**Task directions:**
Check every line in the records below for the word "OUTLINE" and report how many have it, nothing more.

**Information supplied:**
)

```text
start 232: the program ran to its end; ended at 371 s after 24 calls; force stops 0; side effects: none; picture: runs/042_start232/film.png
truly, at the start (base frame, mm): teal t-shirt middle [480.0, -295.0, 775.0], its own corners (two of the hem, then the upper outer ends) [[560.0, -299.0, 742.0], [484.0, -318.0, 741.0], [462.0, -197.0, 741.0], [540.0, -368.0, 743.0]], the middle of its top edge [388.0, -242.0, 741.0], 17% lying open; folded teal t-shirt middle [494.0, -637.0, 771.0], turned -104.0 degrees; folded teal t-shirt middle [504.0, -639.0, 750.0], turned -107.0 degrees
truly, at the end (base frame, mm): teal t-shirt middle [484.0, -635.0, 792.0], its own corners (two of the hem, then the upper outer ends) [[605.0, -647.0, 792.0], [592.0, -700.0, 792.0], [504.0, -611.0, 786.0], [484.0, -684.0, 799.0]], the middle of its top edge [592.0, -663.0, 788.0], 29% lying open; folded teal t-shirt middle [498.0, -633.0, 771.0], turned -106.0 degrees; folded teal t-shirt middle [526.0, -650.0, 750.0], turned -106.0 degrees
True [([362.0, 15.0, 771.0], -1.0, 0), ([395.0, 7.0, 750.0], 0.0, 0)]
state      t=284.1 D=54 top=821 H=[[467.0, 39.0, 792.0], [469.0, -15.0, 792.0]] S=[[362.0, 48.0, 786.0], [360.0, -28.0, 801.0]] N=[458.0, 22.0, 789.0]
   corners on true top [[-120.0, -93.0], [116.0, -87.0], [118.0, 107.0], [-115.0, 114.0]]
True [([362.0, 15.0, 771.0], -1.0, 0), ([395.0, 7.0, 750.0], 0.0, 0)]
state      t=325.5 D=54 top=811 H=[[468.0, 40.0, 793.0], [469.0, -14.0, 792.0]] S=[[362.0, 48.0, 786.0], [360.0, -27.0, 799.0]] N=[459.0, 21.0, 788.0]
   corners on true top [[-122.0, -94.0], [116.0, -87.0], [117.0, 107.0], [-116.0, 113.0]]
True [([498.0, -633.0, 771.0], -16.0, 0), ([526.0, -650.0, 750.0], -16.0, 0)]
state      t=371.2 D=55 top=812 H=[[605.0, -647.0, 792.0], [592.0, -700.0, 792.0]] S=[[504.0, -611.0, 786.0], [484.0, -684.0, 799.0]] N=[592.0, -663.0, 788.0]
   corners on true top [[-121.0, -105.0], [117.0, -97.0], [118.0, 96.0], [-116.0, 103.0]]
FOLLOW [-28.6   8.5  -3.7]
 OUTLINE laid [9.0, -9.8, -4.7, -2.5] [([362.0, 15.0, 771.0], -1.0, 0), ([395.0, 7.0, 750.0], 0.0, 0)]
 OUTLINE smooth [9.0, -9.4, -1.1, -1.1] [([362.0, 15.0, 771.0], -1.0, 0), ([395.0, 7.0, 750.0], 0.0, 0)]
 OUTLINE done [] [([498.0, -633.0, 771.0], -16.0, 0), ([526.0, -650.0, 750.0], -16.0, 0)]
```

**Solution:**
3